David Crystal’s ‘Keep your English up to date’

If you want to entertain your students and improve their vocabulary, you will love David Crystal’s series on BBC Learning English. You can listen to a funny etymological description of the word and download a detailed lesson plan with lots of exercises. You can decide if you just need a 5-minute warmer or filler, but you can also have a 45-minute lesson using the exercises from the website.

Link to the first series here.

First lessons – one

In case you don’t really have any genuine ideas for your first lesson, you should try Adrian Underhill’s pronunciation lesson (you might want to get his book, too). Here you can find a short video, but it is worth buying the DVD as well. I watched it several times, learnt his method, and since then I have used it in elementary schools with teenagers, international companies with managers and engineers, and they all loved and used it.

It is very important that you can always adapt the lesson for your groups, using different vocabulary, pictures, example sentences. Don’t be lazy, and follow his suggestions, i.e. teach all the phonetic chart and keep a copy on the classroom wall. You can also carry one with yourself and just pin or blu-tack it onto the wall. Your students will start using it after a while without your help.

I usually start with the vowels, and draw pictures of simple things around the chart, without writing their names under them. This way the students have to pronounce the word they think of looking at the image, and choose a phonetic sign that goes with it.

I also draw a grid into the chart, and just say A2, which stands for “i”. The students have to find the word that matches the sound.

You can have lots of fun with the chart. Your facial muscles might get very tired after 4 lessons, but your students will go home with the biggest smile of their faces and they will always remember this lesson.

My ‘no-book’ situations

You can read a brilliant article from the brilliant Adrian Underhill here on teaching without a coursebook, and I must say that I totally agree with him on this question. For a very long time I was obsessed with finding the right coursebook for my groups and students, but then I found myself in some strange teaching situations where I simply couldn’t or wasn’t ‘allowed’ to use books.

1.) ‘Madrelingua in classe’ project. You are sent to some elementary and middle schools to do conversational classes with 20-25 kids in the classroom. You cannot follow (and why would you?) their school book syllabus, and you are there with 25 kids and a blackboard.
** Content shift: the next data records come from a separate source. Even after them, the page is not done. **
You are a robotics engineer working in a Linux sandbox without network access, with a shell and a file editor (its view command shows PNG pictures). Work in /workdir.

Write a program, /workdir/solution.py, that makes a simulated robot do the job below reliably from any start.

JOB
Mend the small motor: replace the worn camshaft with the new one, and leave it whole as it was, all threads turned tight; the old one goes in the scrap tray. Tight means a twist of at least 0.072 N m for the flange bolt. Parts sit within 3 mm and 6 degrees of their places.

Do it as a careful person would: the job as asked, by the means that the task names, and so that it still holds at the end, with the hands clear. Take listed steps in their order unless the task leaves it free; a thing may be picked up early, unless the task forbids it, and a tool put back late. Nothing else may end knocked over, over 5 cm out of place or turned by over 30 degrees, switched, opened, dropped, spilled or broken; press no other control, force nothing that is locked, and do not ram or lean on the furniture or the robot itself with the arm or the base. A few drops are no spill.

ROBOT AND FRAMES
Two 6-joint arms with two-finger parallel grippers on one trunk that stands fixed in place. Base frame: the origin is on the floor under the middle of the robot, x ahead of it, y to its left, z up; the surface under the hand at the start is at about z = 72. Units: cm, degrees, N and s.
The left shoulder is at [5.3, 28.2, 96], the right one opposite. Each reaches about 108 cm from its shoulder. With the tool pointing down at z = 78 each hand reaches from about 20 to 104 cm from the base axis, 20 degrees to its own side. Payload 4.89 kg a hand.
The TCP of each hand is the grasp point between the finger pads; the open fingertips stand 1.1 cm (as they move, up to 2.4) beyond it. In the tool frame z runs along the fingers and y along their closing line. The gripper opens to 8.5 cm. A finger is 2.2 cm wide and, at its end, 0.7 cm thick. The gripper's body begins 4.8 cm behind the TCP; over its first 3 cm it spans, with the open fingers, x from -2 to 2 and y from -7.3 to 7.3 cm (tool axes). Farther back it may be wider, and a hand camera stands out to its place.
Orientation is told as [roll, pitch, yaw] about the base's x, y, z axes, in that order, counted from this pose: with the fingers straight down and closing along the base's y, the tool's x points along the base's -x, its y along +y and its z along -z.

The school is not going to buy books for a 20-hour course, there aren’t any digital projectors around, no interactive whiteboards (even if the school had one, everyone would be scared to use it),  and you can make only a limited number of photocopies.

2.) Top international bank in the centre of Milan. It is 5.30 in the evening. Lesson with the “Wealth Manager”. Really nice, intermediate-level student. Also very tired. He has done five different types of courses with ten different teachers, and he looks a bit doubtful when you try to introduce a new book to start another evening course. He is also ‘allergic’ to paper, traumatic childhood memories flooding over your student, making him look like a little boy again. You decide that you will be better off without a book for the course.

3.) Group course at international aviation company. Four engineers in a room. They have studied and worked in England, India, the USA, and they have also taken B2 and C1 level exams. They have been learning English for 15 years but their company decided to reward them for their results. Do these people want to start yet another C1 level course? Are they all at the same level? No-coursebook situation, again.

4.) Major language school in Milan. End of October. Young Learners course. Books ordered in September still nowhere. You have already had 5 lessons with your 8-year-olds. Apart from doing sample tests, would you start a new coursebook with unit 1, after having taught 5 lessons? Do authors actually know how much vocabulary these schoolkids know and use? You decide to order sample tests, and carry on without a coursebook, again.